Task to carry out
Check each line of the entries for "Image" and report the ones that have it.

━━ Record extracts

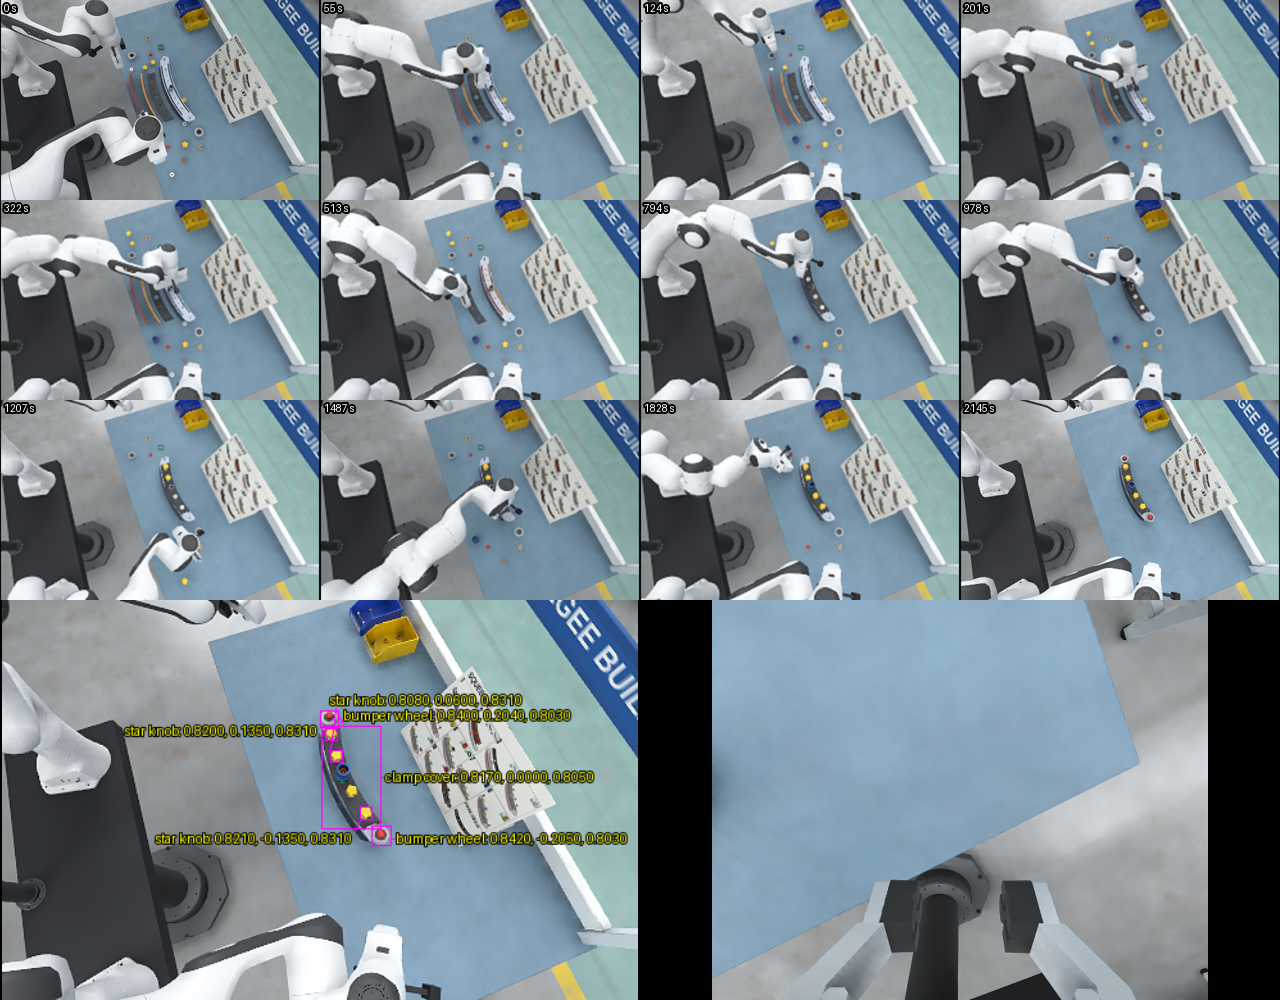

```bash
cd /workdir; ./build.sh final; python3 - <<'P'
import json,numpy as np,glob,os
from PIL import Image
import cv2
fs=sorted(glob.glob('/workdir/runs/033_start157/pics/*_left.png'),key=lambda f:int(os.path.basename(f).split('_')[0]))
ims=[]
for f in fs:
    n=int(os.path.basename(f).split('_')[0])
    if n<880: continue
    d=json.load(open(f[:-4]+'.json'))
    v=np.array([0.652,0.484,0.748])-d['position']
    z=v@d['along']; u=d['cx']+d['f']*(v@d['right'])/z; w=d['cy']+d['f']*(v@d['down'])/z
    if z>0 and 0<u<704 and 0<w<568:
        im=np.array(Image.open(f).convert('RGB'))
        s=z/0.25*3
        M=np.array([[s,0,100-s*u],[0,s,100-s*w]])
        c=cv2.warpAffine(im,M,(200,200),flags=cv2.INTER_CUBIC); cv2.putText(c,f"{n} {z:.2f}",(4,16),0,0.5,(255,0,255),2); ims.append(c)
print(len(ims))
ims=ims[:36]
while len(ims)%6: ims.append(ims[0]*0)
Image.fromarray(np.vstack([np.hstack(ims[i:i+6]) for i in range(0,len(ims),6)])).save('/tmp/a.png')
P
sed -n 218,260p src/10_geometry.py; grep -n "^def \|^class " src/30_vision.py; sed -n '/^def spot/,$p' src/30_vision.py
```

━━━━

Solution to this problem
from PIL import Image
        im=np.array(Image.open(f).convert('RGB'))
Image.fromarray(np.vstack([np.hstack(ims[i:i+6]) for i in range(0,len(ims),6)])).save('/tmp/a.png')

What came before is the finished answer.